Ayah saya bukan penggemar sepak bola, tetapi dia tahu betapa berartinya Chargers bagi saya, jadi dia berpura-pura menikmatinya lebih dari yang dia lakukan untuk berbagi ikatan suci fanhood. Saat kami berjalan ke Qualcomm, saya ingat berbicara dengannya dengan optimisme hati-hati, bertanya-tanya apakah ini adalah tanda era baru bagi Chargers. Tentu saja tidak. Pengisi daya tidak hanya kalah dalam permainan. Itu akan terlalu sederhana. Setelah tertinggal, mereka bangkit kembali dengan 10 poin di kuarter keempat, mengikat permainan dengan 11 detik tersisa dan mengirim permainan ke perpanjangan waktu. Dalam perpanjangan waktu, Chargers mencapai garis 22 yard Jets sebelum Nate Fucking Kaeding melewatkan apa yang bisa menjadi pemenang pertandingan. Jets melanjutkan ke menangkan pertandingan 20-17.

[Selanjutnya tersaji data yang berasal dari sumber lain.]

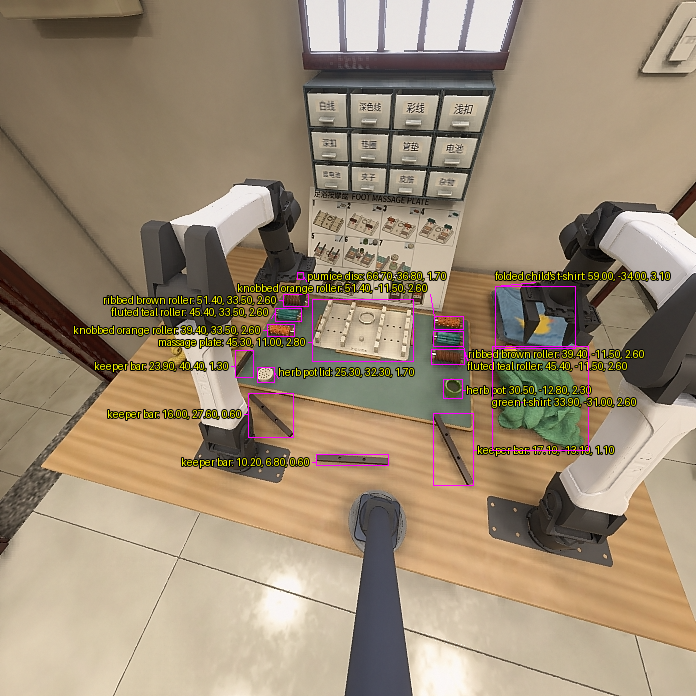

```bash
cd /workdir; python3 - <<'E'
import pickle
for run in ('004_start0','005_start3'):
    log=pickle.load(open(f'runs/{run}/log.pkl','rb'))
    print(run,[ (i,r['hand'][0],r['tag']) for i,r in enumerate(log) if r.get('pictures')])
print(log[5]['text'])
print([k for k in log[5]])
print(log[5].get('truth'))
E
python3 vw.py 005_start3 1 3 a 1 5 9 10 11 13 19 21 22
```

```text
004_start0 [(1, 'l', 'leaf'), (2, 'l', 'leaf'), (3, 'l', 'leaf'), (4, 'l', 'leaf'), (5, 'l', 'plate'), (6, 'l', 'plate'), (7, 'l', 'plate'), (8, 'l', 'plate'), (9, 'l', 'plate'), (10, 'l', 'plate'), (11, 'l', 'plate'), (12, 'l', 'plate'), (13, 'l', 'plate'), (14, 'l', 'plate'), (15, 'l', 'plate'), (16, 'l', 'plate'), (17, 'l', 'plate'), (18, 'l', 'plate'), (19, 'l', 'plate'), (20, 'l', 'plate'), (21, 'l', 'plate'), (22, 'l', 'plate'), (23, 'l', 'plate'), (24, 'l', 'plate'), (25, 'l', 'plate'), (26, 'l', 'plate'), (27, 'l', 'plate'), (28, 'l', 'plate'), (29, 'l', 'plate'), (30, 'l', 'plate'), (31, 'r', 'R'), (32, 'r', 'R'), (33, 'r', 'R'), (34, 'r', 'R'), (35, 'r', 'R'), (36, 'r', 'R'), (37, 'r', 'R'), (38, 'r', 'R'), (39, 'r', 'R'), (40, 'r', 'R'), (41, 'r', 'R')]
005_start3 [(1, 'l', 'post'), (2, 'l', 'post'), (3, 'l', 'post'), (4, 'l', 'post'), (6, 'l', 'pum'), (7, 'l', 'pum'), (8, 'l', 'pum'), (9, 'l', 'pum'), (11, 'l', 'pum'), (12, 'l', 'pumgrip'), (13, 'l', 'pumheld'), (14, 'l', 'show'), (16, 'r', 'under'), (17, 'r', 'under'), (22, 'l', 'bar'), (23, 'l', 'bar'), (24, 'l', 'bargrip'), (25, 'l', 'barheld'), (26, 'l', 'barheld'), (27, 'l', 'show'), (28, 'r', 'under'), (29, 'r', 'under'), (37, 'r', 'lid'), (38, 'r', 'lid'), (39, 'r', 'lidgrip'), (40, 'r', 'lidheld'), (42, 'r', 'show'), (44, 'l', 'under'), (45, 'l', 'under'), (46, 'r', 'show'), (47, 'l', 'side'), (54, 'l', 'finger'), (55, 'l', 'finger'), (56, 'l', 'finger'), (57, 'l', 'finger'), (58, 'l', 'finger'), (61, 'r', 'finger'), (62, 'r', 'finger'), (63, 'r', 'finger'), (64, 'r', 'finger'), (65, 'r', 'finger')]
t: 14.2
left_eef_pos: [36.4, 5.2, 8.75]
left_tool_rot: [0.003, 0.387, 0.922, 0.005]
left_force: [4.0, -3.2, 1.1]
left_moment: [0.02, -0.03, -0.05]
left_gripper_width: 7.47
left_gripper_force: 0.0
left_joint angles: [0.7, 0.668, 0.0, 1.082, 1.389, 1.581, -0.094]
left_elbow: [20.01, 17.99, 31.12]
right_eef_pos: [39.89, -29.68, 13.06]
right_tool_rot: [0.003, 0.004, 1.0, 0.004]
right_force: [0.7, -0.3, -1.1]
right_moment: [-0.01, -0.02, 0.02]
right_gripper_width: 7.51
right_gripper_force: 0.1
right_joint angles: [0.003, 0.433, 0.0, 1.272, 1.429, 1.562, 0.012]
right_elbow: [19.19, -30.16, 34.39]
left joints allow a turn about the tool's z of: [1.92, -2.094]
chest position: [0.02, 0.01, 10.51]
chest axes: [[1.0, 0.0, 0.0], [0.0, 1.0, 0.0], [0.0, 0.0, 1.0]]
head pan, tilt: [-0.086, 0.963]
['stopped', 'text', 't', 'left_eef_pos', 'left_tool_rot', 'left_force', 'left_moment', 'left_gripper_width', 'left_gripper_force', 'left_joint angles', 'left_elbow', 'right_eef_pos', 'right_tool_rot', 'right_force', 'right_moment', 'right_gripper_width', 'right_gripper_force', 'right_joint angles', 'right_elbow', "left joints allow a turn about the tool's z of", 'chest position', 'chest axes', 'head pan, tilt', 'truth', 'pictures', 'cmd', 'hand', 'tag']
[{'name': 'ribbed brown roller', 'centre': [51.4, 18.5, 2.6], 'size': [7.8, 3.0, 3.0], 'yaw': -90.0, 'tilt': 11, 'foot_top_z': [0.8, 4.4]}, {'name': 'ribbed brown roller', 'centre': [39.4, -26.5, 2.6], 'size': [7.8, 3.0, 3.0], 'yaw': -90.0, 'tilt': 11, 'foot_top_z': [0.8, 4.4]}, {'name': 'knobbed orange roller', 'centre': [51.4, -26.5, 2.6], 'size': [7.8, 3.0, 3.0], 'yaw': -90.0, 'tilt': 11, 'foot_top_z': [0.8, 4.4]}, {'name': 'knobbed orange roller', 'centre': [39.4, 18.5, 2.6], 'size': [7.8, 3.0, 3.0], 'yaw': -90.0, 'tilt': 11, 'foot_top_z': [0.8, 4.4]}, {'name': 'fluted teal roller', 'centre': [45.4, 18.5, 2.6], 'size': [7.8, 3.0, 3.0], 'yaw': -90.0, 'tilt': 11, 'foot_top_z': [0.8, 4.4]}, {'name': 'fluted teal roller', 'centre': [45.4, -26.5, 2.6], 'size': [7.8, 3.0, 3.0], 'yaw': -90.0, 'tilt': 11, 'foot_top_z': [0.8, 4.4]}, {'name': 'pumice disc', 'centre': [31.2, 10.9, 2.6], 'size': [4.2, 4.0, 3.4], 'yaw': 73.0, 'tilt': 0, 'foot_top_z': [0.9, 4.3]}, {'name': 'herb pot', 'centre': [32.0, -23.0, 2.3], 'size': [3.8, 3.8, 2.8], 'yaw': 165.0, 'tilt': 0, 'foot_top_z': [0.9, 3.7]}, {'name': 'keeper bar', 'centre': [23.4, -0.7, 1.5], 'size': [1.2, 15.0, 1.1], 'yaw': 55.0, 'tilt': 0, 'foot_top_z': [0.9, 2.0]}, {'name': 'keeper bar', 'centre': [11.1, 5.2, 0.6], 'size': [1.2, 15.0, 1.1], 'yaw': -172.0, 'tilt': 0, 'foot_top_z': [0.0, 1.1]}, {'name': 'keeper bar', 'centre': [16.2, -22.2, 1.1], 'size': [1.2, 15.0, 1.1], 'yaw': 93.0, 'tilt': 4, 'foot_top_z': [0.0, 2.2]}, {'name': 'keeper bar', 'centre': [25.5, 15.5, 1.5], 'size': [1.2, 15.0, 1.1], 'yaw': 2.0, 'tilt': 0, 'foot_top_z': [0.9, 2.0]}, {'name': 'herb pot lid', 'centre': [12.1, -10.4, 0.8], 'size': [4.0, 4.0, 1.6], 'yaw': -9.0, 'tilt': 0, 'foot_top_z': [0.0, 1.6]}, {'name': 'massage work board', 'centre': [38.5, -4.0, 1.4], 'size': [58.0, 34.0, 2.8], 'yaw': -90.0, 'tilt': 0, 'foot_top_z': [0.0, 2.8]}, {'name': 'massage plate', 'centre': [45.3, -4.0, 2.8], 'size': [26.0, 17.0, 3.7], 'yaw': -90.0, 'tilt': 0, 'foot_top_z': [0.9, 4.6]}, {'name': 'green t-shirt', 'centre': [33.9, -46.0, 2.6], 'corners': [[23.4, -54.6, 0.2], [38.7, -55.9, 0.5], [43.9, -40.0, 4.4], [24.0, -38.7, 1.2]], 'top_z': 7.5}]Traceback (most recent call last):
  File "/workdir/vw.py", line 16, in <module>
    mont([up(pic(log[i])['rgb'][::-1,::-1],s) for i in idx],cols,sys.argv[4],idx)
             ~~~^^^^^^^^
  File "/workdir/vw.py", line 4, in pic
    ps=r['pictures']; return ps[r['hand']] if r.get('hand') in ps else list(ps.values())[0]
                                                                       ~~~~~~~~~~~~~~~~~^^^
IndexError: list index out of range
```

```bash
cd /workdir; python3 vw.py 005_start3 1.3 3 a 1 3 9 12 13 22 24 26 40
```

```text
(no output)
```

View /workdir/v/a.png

Ini akan menjadi yang pertama dari banyak kekalahan playoff yang memilukan oleh Chargers selama beberapa tahun ke depan, tetapi tidak ada yang lebih menyakitkan. Itu adalah pertama kalinya saya mengalami patah hati olahraga sejati karena itu adalah pertama kalinya Chargers memberi saya alasan nyata untuk percaya pada mereka. Dan menyaksikan Kaeding gagal mencetak gol membuat saya sadar bahwa saya telah memilih untuk memiliki hubungan cinta seumur hidup dengan tim yang ditakdirkan untuk tidak membawa apa-apa selain sakit hati.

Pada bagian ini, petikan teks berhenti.